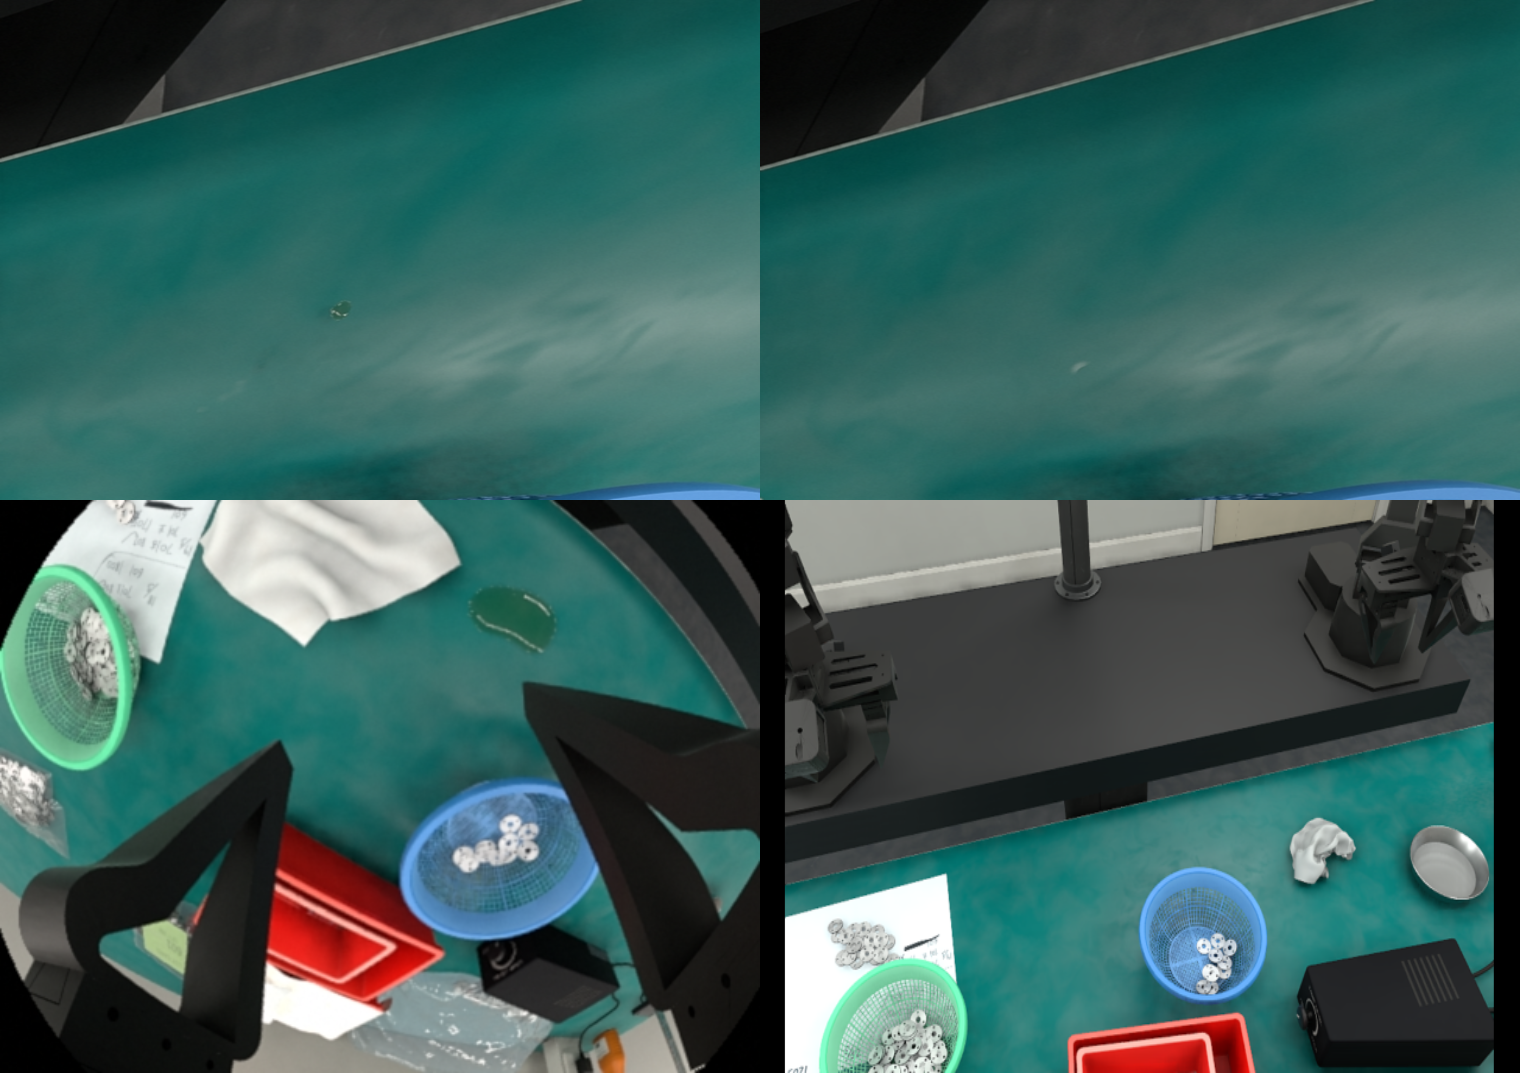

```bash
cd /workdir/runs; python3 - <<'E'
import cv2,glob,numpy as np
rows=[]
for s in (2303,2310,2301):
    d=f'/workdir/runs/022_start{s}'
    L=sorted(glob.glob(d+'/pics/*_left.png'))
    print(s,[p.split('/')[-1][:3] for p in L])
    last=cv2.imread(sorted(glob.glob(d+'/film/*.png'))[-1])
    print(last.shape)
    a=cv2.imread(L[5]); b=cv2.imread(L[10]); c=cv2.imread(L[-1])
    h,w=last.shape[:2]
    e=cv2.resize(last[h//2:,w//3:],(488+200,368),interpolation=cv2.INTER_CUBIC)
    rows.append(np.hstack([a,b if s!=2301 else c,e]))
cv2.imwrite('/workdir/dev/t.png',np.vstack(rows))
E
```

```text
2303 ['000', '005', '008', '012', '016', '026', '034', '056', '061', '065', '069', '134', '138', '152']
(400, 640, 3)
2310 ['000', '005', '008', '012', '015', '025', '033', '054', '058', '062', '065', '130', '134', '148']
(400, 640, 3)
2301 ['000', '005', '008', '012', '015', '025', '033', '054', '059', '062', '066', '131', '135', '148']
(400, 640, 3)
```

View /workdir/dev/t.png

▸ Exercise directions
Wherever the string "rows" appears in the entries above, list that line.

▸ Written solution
rows=[]
    rows.append(np.hstack([a,b if s!=2301 else c,e]))
cv2.imwrite('/workdir/dev/t.png',np.vstack(rows))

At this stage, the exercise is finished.